Она хотела еще что-то добавить, но ее прервала прибежавшая Жулиана. На лице ее светилась именно такая радость, которую вернувшийся Оливье так надеялся увидеть в глазах Од. Не сказав ни слова, она бросилась ему на шею и несколько раз звучно поцеловала:
— Вот и вы, наконец! Боже мой! Мы так боялись за вас, и невозможно было получить ни малейшего известия!.. Ах, слава богу! Вы живы! Но идите же скорей, наша матушка с нетерпением ждет вас!.. Она угасает, теперь это уже понятно...

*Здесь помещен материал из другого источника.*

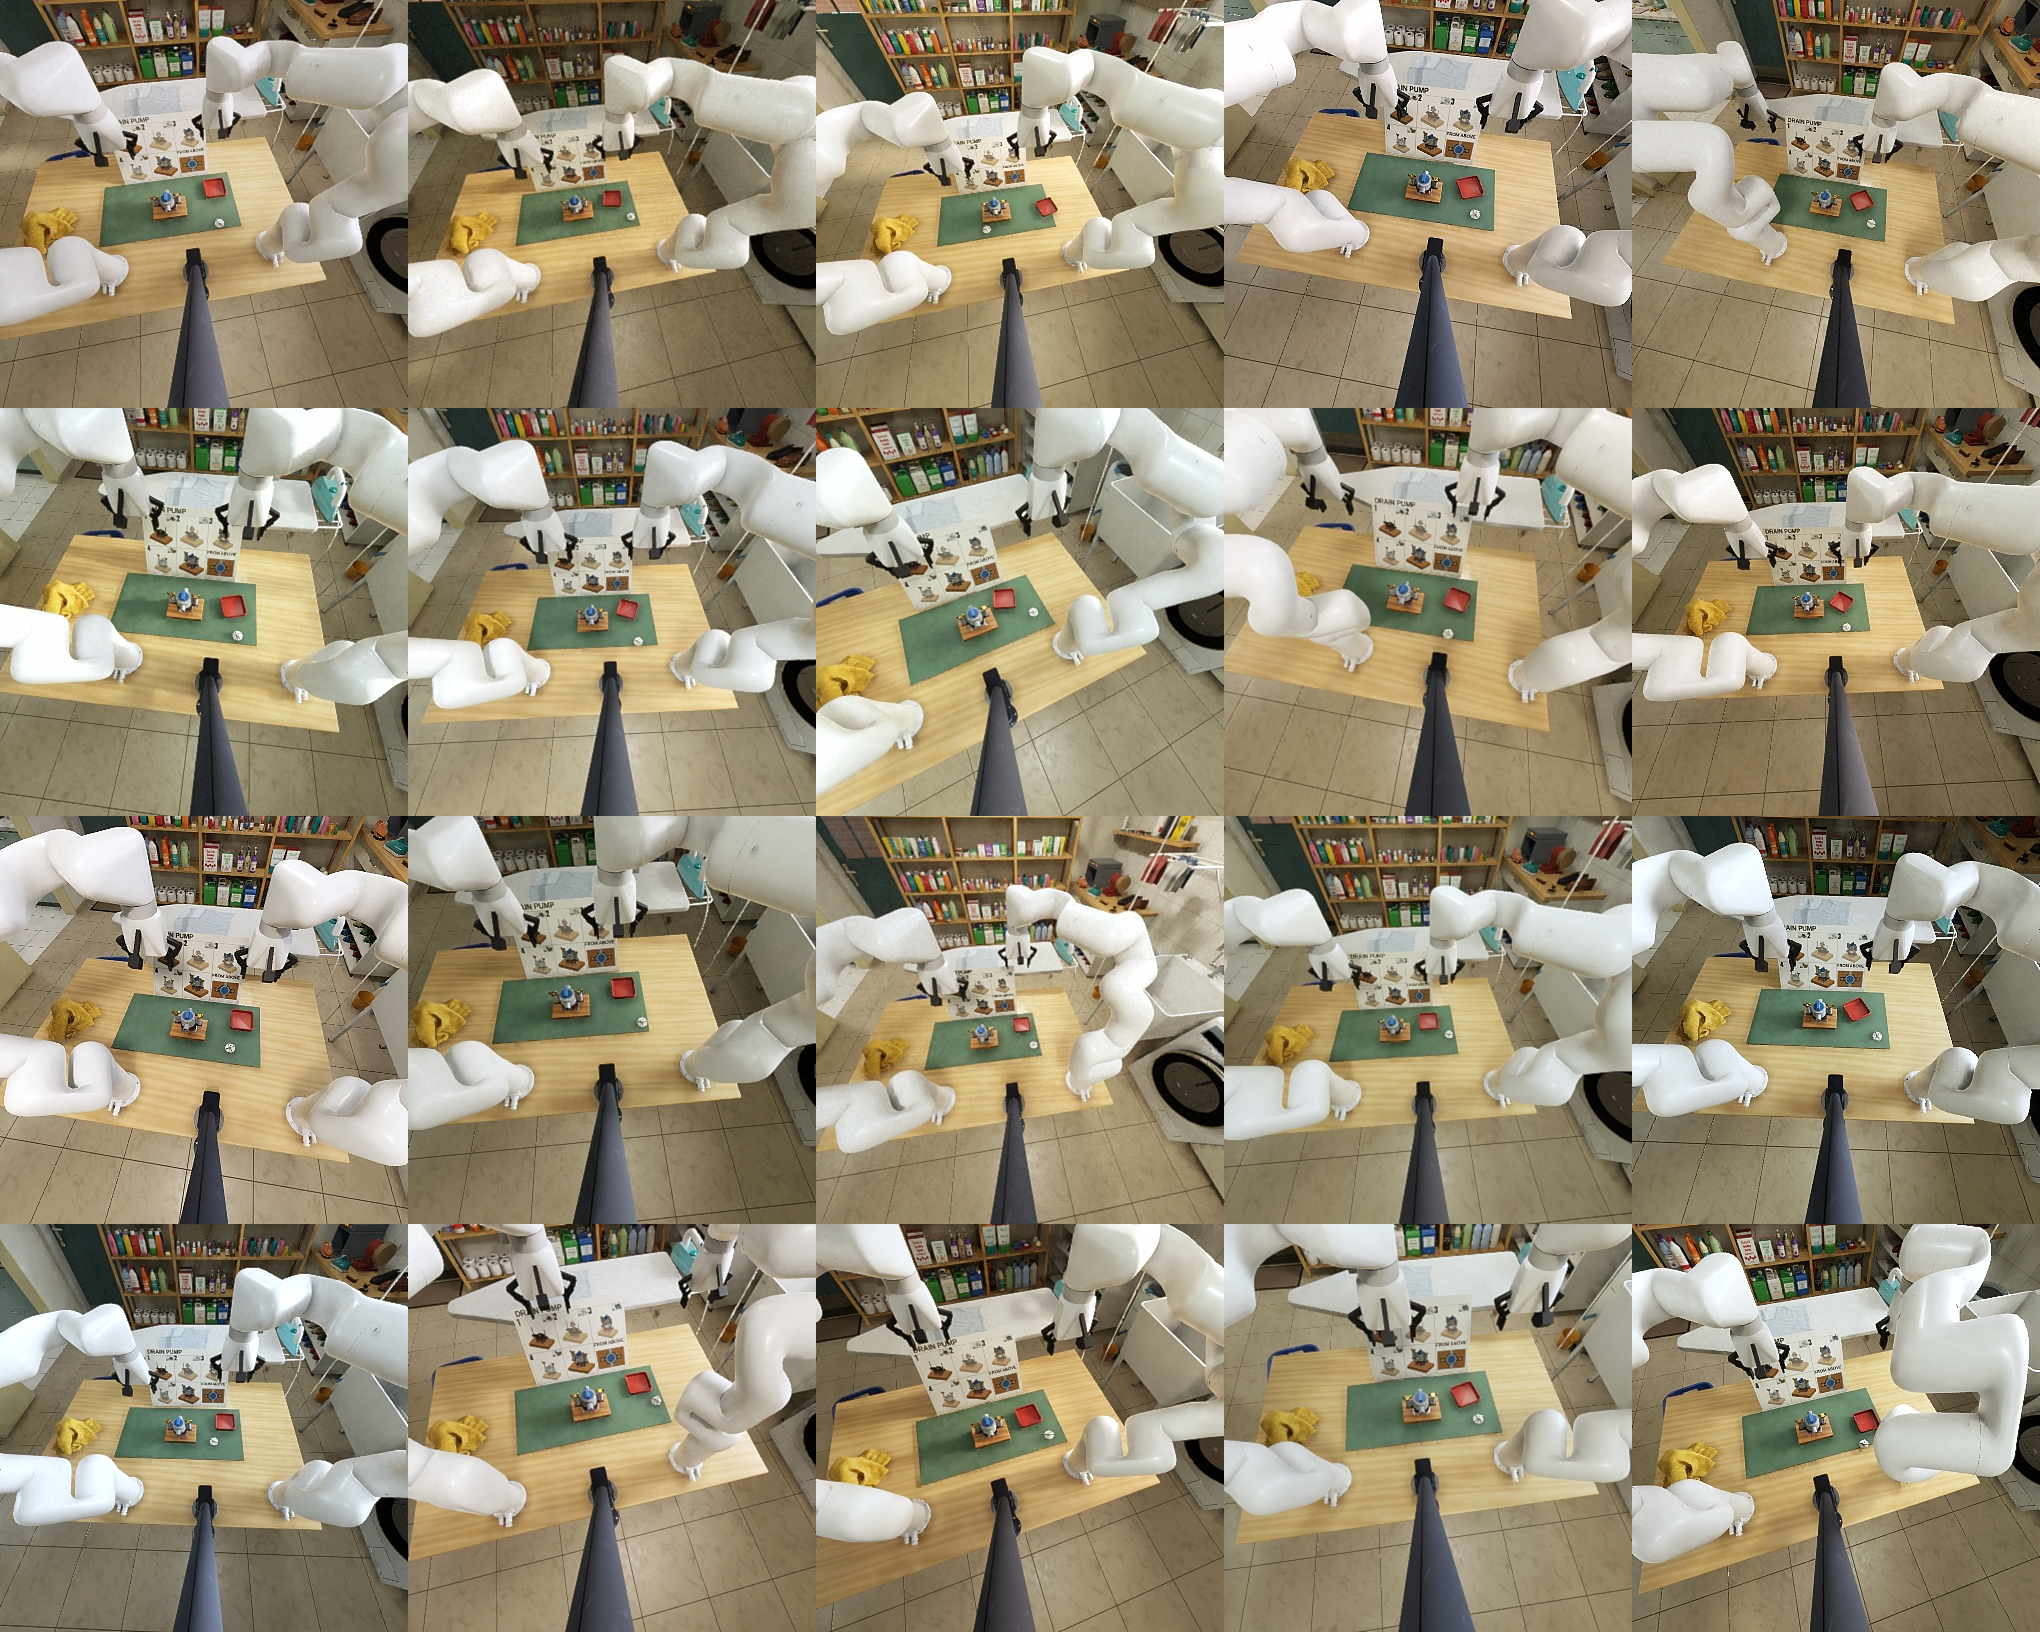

Не обращая больше внимания на остальных, она схватила Оливье за руку и повлекла за собой. Он не сопротивлялся и даже почувствовал облегчение от того, что прервалась затеянная им ссора: он уже раскаивался в этом и сам себе казался смешным. Он только что избежал страшной смерти, ему стольких усилий стоило обратить свои взоры к сияющей вечности, и вот теперь, здесь на земле, он опустился до мелких дрязг. Совершенно ясно, что он не имел права любить эту девушку и, более того, — вмешиваться в ту жизнь, которую она сама для себя выбрала. Следовало раз и навсегда забыть слова Бертрады. К тому же, она могла ошибиться...
Матильда отдыхала в одной из комнат второго этажа, и Оливье было достаточно одного взгляда, чтобы понять, что ее конец близок. Дыхание было затрудненным, хриплым, и на помертвевшем лице с запавшими глазами уже четко обозначились крылья носа, однако она попыталась улыбнуться вошедшему. Она даже протянула ему руку, которую он бережно взял.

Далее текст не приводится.